Tuck shrinking is the current fave over here, mostly because of the teeny-weeny types of projects I tend to work on most of the time. I actually have a pretty nice Maple stump I made a couple of years ago, but it hasn't seen much use outside of the regional meets I have over here, as I simply can't use it to place a tuck the exact size in exactly the right place on the small parts I'm usually working on (car fenders and ball caps are very different critters I've discovered!). I am thinking of making up a set of scale replica 34 Ford roadster body panels for my ridem' lawnmower though, so maybe a larger project like that will be a good time to work on my stump shrinking technique.

Tuck shrinking is definitely hard work, but developing your hammering technique goes a long way for getting your moneys worth out of your efforts. I expend about a quarter of the effort I used to when I first started, and I'm doing it with a hammer that weighs half as much as the ones I started with. The little aluminum hammer on the right is the one I use to pound down tucks all the time now, including when I work with 18 guage CRS! I can pound tucks all afternoon with that hammer, and still have an arm left at the end of the day to wheel out the tucks I made in my english wheel.



The only difference nowadays is the wedge shaped UHMW tucking head, which I have changed out to a dome shape, because they take longer to hack up and they tend to be easier on the 3003 aluminum.

As far as the direction of approach to hammer down a tuck goes (inside to outside or vice versa), I tend to be pretty flexible about that depending on the available access.

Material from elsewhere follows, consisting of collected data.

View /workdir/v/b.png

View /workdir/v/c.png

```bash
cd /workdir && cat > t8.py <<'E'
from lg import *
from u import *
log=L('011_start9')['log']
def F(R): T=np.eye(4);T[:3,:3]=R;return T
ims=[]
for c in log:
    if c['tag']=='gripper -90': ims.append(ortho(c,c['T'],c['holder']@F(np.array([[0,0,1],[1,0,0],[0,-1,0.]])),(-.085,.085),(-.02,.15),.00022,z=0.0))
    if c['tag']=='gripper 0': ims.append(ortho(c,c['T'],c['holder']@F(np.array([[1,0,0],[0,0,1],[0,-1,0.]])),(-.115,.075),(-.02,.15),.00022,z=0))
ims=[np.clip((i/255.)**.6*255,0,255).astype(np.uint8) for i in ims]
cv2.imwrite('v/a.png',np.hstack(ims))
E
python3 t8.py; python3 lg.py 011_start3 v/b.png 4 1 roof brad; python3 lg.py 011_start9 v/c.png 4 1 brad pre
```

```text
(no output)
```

When I was hammering down tucks inside the neck of the spiral vase, I was lucky to get a hammer in there in the first place, so the restricted access forced me to take them any way I could get at them on an individual basis. This comes up a fair bit around here, so every new small project is a new learning experience.

All that said, I plan on replacing myself with a machine for this task pretty soon! A reciprocating hammer with a set of shrinking dies sounds pretty cool after manually pounding down a million or so tucks, so I can see one of those in my workshop before too long.

Ken

Last edited by kenb; 09-02-2009 at 08:44 AM.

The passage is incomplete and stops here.